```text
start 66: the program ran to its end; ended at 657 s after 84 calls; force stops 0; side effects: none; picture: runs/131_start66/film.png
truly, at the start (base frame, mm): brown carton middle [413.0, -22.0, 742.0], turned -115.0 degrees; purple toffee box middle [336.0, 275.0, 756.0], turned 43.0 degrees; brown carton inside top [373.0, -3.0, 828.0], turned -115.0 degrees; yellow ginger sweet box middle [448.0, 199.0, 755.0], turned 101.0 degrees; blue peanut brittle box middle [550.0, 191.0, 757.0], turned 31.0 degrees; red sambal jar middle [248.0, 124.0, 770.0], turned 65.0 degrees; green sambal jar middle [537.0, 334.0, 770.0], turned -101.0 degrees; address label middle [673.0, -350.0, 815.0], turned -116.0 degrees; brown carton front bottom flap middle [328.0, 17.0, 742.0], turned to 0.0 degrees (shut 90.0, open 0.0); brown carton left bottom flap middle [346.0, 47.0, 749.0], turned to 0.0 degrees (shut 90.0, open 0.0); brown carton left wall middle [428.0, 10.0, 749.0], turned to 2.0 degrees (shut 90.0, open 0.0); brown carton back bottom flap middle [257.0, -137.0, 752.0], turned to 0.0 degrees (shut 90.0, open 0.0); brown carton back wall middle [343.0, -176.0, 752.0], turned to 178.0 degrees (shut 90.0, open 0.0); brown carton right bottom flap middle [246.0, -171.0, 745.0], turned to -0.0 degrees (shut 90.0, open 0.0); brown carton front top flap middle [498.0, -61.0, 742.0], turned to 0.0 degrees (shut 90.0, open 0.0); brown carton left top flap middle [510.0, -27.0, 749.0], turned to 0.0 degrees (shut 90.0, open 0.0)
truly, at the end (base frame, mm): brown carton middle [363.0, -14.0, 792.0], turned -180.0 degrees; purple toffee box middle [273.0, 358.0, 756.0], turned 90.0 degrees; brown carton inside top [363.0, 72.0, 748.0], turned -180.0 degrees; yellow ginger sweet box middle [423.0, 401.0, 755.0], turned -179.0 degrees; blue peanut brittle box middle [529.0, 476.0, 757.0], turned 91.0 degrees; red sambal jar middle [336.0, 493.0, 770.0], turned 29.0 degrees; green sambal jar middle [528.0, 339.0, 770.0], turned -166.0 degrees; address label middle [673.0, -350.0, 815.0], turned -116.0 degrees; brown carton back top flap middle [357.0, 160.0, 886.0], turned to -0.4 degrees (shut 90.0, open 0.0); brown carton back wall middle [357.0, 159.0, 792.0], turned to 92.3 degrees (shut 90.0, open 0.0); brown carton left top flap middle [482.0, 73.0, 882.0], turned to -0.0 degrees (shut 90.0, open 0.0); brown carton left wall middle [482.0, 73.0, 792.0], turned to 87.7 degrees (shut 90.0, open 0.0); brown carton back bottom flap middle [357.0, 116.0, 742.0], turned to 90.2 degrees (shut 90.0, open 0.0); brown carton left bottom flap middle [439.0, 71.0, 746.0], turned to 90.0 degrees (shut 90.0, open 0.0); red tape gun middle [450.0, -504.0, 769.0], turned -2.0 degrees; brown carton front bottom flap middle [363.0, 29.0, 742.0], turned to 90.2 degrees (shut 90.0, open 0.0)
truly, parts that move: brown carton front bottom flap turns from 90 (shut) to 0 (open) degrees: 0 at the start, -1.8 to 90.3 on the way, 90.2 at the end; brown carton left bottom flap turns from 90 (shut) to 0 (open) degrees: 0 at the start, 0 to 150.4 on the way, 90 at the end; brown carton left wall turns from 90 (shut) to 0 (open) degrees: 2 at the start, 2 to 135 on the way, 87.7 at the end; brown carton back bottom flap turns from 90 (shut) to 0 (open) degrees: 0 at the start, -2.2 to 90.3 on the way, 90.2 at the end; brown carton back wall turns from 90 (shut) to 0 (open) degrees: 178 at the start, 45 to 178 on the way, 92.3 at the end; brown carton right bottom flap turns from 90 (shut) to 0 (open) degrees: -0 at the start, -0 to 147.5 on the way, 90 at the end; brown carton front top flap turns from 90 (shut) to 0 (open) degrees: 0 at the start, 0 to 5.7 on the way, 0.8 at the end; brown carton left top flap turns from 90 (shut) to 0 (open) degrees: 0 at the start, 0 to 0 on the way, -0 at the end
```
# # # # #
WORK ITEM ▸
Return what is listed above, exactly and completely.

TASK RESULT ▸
```text
start 66: the program ran to its end; ended at 657 s after 84 calls; force stops 0; side effects: none; picture: runs/131_start66/film.png
truly, at the start (base frame, mm): brown carton middle [413.0, -22.0, 742.0], turned -115.0 degrees; purple toffee box middle [336.0, 275.0, 756.0], turned 43.0 degrees; brown carton inside top [373.0, -3.0, 828.0], turned -115.0 degrees; yellow ginger sweet box middle [448.0, 199.0, 755.0], turned 101.0 degrees; blue peanut brittle box middle [550.0, 191.0, 757.0], turned 31.0 degrees; red sambal jar middle [248.0, 124.0, 770.0], turned 65.0 degrees; green sambal jar middle [537.0, 334.0, 770.0], turned -101.0 degrees; address label middle [673.0, -350.0, 815.0], turned -116.0 degrees; brown carton front bottom flap middle [328.0, 17.0, 742.0], turned to 0.0 degrees (shut 90.0, open 0.0); brown carton left bottom flap middle [346.0, 47.0, 749.0], turned to 0.0 degrees (shut 90.0, open 0.0); brown carton left wall middle [428.0, 10.0, 749.0], turned to 2.0 degrees (shut 90.0, open 0.0); brown carton back bottom flap middle [257.0, -137.0, 752.0], turned to 0.0 degrees (shut 90.0, open 0.0); brown carton back wall middle [343.0, -176.0, 752.0], turned to 178.0 degrees (shut 90.0, open 0.0); brown carton right bottom flap middle [246.0, -171.0, 745.0], turned to -0.0 degrees (shut 90.0, open 0.0); brown carton front top flap middle [498.0, -61.0, 742.0], turned to 0.0 degrees (shut 90.0, open 0.0); brown carton left top flap middle [510.0, -27.0, 749.0], turned to 0.0 degrees (shut 90.0, open 0.0)
truly, at the end (base frame, mm): brown carton middle [363.0, -14.0, 792.0], turned -180.0 degrees; purple toffee box middle [273.0, 358.0, 756.0], turned 90.0 degrees; brown carton inside top [363.0, 72.0, 748.0], turned -180.0 degrees; yellow ginger sweet box middle [423.0, 401.0, 755.0], turned -179.0 degrees; blue peanut brittle box middle [529.0, 476.0, 757.0], turned 91.0 degrees; red sambal jar middle [336.0, 493.0, 770.0], turned 29.0 degrees; green sambal jar middle [528.0, 339.0, 770.0], turned -166.0 degrees; address label middle [673.0, -350.0, 815.0], turned -116.0 degrees; brown carton back top flap middle [357.0, 160.0, 886.0], turned to -0.4 degrees (shut 90.0, open 0.0); brown carton back wall middle [357.0, 159.0, 792.0], turned to 92.3 degrees (shut 90.0, open 0.0); brown carton left top flap middle [482.0, 73.0, 882.0], turned to -0.0 degrees (shut 90.0, open 0.0); brown carton left wall middle [482.0, 73.0, 792.0], turned to 87.7 degrees (shut 90.0, open 0.0); brown carton back bottom flap middle [357.0, 116.0, 742.0], turned to 90.2 degrees (shut 90.0, open 0.0); brown carton left bottom flap middle [439.0, 71.0, 746.0], turned to 90.0 degrees (shut 90.0, open 0.0); red tape gun middle [450.0, -504.0, 769.0], turned -2.0 degrees; brown carton front bottom flap middle [363.0, 29.0, 742.0], turned to 90.2 degrees (shut 90.0, open 0.0)
truly, parts that move: brown carton front bottom flap turns from 90 (shut) to 0 (open) degrees: 0 at the start, -1.8 to 90.3 on the way, 90.2 at the end; brown carton left bottom flap turns from 90 (shut) to 0 (open) degrees: 0 at the start, 0 to 150.4 on the way, 90 at the end; brown carton left wall turns from 90 (shut) to 0 (open) degrees: 2 at the start, 2 to 135 on the way, 87.7 at the end; brown carton back bottom flap turns from 90 (shut) to 0 (open) degrees: 0 at the start, -2.2 to 90.3 on the way, 90.2 at the end; brown carton back wall turns from 90 (shut) to 0 (open) degrees: 178 at the start, 45 to 178 on the way, 92.3 at the end; brown carton right bottom flap turns from 90 (shut) to 0 (open) degrees: -0 at the start, -0 to 147.5 on the way, 90 at the end; brown carton front top flap turns from 90 (shut) to 0 (open) degrees: 0 at the start, 0 to 5.7 on the way, 0.8 at the end; brown carton left top flap turns from 90 (shut) to 0 (open) degrees: 0 at the start, 0 to 0 on the way, -0 at the end
```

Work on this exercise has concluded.